Staff: Brandon Popovac (786-7465)
SENATE COMMITTEE ON WAYS & MEANS
Staff: Maria Hovde (786-7474)
Background: HEN Program. HEN was created by the Legislature in 2011. It provides access to essential needs items and potential housing assistance for low-income adults who are unable to work for at least 90 days due to a physical or mental incapacity and are ineligible for ABD cash assistance. Commerce is required to distribute funds for HEN through designated essential needs and housing support entities. HEN may provide assistance for: limited rent and utilities, personal health and hygiene items, cleaning supplies, and transportation. Eligibility for a referral to HEN is determined by DSHS. Eligibility for the receipt of HEN services is determined by Commerce. Individuals who are unemployable due to alcohol or drug addiction are not eligible for HEN services.

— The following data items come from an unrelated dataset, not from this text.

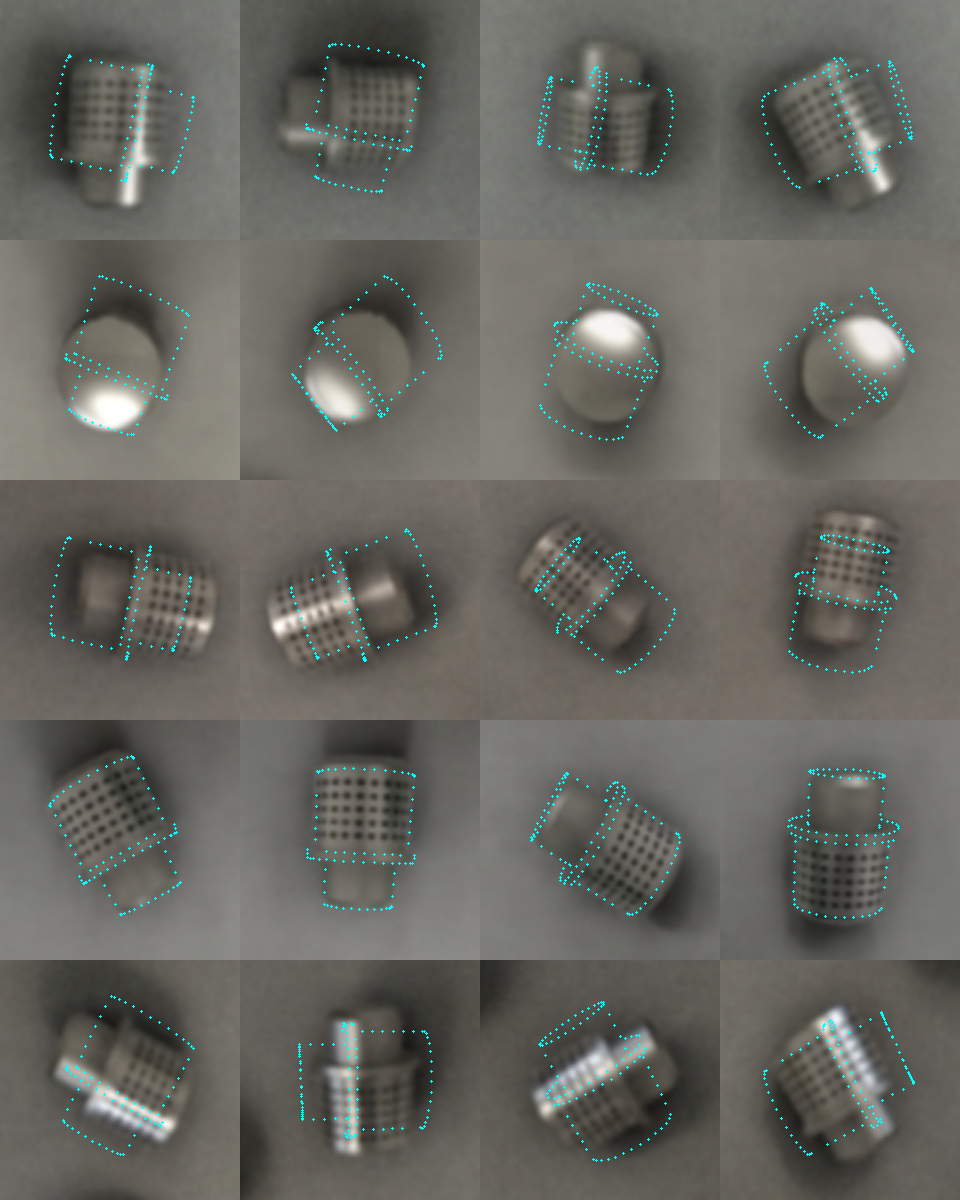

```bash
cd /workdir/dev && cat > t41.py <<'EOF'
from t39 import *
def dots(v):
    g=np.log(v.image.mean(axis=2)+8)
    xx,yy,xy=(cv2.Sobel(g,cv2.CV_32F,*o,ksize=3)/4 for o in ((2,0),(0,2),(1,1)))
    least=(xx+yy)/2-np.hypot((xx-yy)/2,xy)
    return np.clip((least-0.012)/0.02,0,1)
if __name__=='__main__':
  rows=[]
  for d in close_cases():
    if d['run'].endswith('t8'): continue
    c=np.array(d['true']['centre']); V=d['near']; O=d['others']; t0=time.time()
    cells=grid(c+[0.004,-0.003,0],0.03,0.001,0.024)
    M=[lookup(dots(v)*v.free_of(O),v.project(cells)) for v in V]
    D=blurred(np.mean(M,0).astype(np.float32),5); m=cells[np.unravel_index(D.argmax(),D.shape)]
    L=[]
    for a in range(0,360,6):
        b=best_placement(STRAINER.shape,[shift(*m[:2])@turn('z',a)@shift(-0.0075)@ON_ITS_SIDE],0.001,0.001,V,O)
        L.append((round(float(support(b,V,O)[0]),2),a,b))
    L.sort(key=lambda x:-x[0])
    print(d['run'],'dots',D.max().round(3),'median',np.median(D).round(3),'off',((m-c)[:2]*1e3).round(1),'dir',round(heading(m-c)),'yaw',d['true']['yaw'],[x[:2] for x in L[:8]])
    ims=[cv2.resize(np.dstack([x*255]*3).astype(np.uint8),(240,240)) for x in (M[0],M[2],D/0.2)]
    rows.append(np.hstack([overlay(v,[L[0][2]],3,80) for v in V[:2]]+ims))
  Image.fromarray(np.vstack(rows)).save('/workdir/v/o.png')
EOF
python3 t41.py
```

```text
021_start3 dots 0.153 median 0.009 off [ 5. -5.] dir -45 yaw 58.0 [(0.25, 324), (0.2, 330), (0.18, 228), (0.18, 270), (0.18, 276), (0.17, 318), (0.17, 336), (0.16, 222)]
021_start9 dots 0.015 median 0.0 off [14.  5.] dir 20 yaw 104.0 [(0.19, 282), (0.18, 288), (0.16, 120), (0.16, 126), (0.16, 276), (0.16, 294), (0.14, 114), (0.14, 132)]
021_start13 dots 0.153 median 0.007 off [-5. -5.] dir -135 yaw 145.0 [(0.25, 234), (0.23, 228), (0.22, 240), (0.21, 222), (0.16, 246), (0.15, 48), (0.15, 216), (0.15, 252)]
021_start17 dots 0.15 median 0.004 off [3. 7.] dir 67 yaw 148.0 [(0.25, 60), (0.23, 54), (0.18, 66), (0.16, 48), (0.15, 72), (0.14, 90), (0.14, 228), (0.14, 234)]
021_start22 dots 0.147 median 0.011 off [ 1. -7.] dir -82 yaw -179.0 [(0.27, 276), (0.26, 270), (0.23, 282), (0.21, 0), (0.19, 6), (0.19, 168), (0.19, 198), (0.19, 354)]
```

ABD Program. ABD was established by the Legislature in 2011. ABD is a successor program to the General Assistance and Disability Lifeline programs. Under ABD, DSHS provides cash assistance to eligible low-income adults who are age 65 or older, blind, or determined likely to meet SSI disability criteria based on a physical or mental impairment that is expected to last at least 12 consecutive months. Currently, the maximum monthly grant amount is $197 for a single person. A person is not eligible for ABD if there has been a final determination that the person is not eligible for federal SSI.
Summary of Bill (First Substitute): HEN referral eligibility is expanded to individuals who receive ABD assistance. Individuals who are unemployable primarily due to alcohol or drug addiction are also eligible for HEN services.
Persons are authorized to receive HEN and ABD concurrently while awaiting federal SSI benefits.
DSHS must share data of HEN-eligible individuals with Commerce. Commerce must share basic contact information about HEN-eligible individuals with essential needs and housing support entities.
EFFECT OF CHANGES MADE BY HUMAN SERVICES & CORRECTIONS COMMITTEE (First Substitute): The criteria of being homeless or at risk of losing stable housing or housing support services for a recipient of ABD benefits to be eligible for a referral to the HEN program is removed.
Fiscal Note: Available.
Creates Committee/Commission/Task Force that includes Legislative members: No.
Effective Date: Ninety days after adjournment of session in which bill is passed.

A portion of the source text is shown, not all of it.